また、前サスペンションのみのハードテイルと呼ばれるモデルなら、オフロードも気にせず走れる為、キャンプ先での楽しみの幅も増えるでしょう。
筆者は、山の中をマウンテンバイクで跳び走ることもキャンプでの楽しみのひとつとしているので、ハードテイルモデルを選択しています。
ただし、太めのブロックタイヤに、しっかりとした剛性の車体は重量も重く、長距離走行には向きません。
見てきた通り、こだわっていくと用途別に自転車が増えていきがちです。細かいことは気にせずにお気に入りの自転車を見つけて、旅を楽しみましょう。
輪行ソロキャンに向けて、新たなギア紹介
筆者は、クルマキャンプでも、小型車に荷物を工夫して積載しています。
自転車ソロキャンをはじめてからは、キャンプギアの更なる軽量化、携帯性が必要になりました。
そこで、新たに装備した軽量コンパクトなギアの一部を紹介します。
あぐら専用チェア
自転車ソロキャンで、椅子を使わない「お座敷スタイル」を何度か試しました。
これはこれで十分メリットがあるのですが、やはり焚き火をしながらくつろぐ際に、椅子が欲しくなります。

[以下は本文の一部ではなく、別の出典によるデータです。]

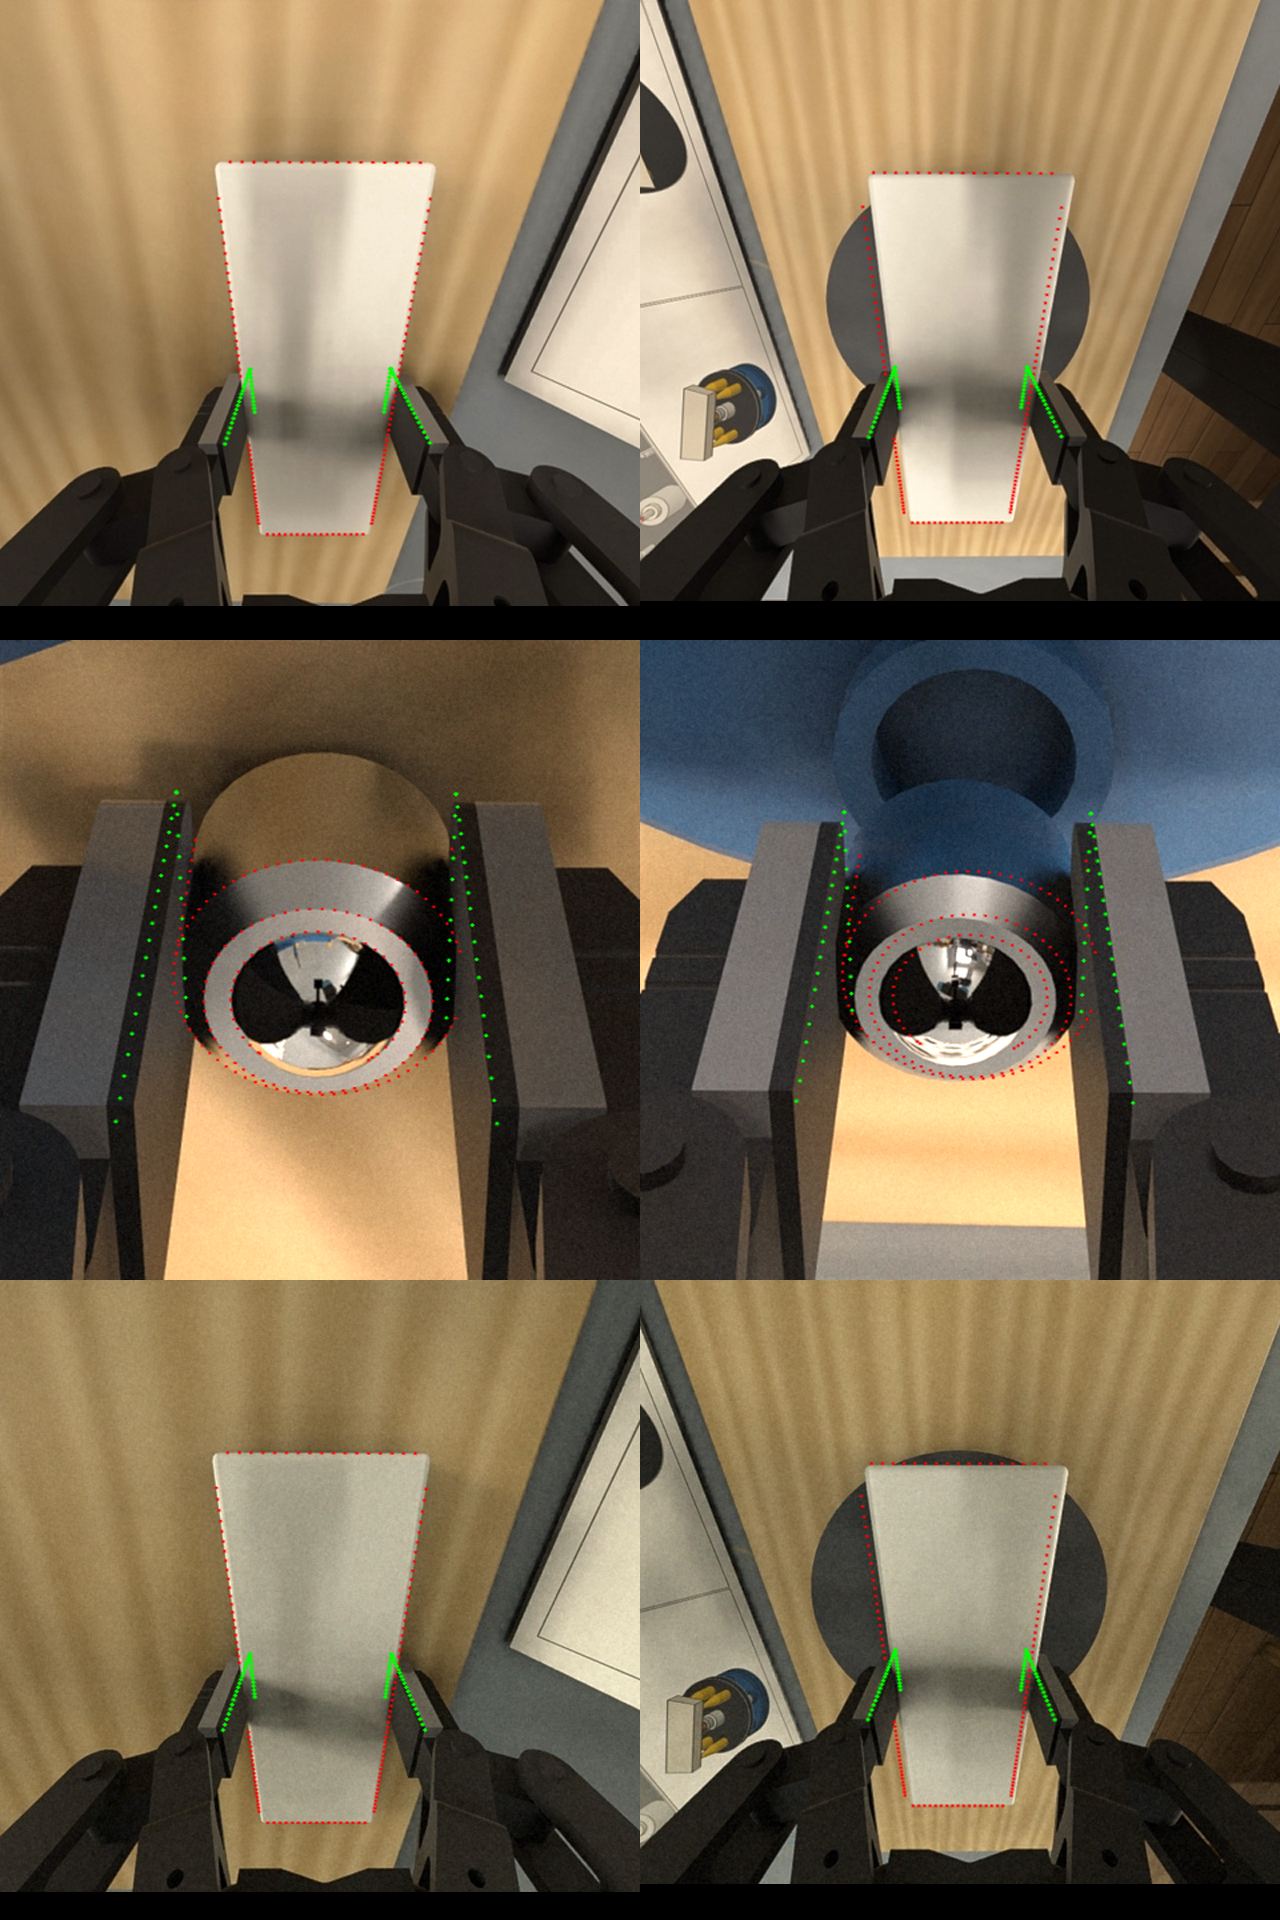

そこでローチェアをAmazonで見つけたので、購入。使ってみました。
背もたれに寄りかかって足を投げ出して座れる為、まったり焚き火タイムに最適でした。
850gと軽量なので、キャンプ場での時間を優先したい時は、持っていく装備に加わりました。
輪行ソロキャンに最適な寝袋?!
これまで寝袋は化繊のものを愛用していました。
化繊寝袋のデメリットとしてかさ張るということがありましたが、それ以上のメリットとして家庭で手軽に洗濯でき、濡れても安心で、家族分を揃えても財布に優しいという点から、これまで大切に使ってきました。
しかし、自転車でのソロキャンプに持っていくには、化繊寝袋の重さとサイズに不満が出てきたので、これを機会により軽くコンパクトに収納できるダウンの寝袋を検討していました。
いくつか候補はありましたが、以前より気になっていたモデルがありました。それが、モンベルのダウンハガー800#3ハーフレングスです。
その名の通り、みぞおちから下半分にしかダウンの入っていない、とても尖ったコンセプトの寝袋です。
寒い時期にはダウンパーカーなどの防寒アウターも持ってきているのだから、就寝時もそれを着れば上半身分のダウンを削り、より軽量コンパクトな寝袋にしようという、面白いアイディアのアイテムです。
興味が湧いたものの、購入することを決めかねていた筆者は、周囲のキャンプ仲間たちに相談。するとキャンプ仲間たちは首をかしげながら、口々に「やめたほうがいいのでは…」と言います。やはり「ダウンハガー800#3ハーフレングス」のコンセプトが尖り過ぎているというのです。
しかし最終的に筆者は「ダウンハガー800#3ハーフレングス」を購入しました。決め手は、この寝袋を工夫して使うことに、ちょっとワクワクしちゃったから(天邪鬼ですいません……)です!
実際に、モンベルのアルパインダウンパーカーと組み合わせて使ってみましたが、5度まで気温が下がった霞ヶ浦でも問題なく就寝できました。
このアルパインダウンパーカーは、フィルパワーが800と、寝袋と同程度のダウンを使用しています。
フィルパワーとは、ダウンの「かさ高さ」を数値で表したもので、数値が高くなるほど膨らみ、高品質なダウンと言えます。
寒さの許容範囲には個人差がありますので、寝袋を新調する場合、ぶっつけ本番ではなく、予め試しておきましょう。筆者も事前に、八ヶ岳での車でのソロキャンプで、上記の装備を試しました。
出発前に確認していた天気予報が大きく外れ、秋口にもかかわらず気温は0度近くまで下がり、夜中にまさかの雪が降るアクシデントに見舞われました。
最悪、寒くて眠れない状況になったら車の中で暖を取れるよう、小型のセラミックヒーターも準備していきましたが、使用することもなく眠れました。
「ダウンハガー800#3ハーフレングス」+「アルパインダウンパーカー」なら0℃近い環境でも問題ないことがわかりました。
使ってみた感想としては、ハーフレングス寝袋は、合わせるダウンパーカー選びが重要になるということ。初心者が何も考えずにぶっつけ本番で使うのはおすすめしません。
しかし、一緒に使うダウンジャケットや防寒アイテムを工夫することで、軽量コンパクトな機能性を活かすことができる、面白い装備だと思いました。筆者はこれからもどんどん使っていきたいと思います。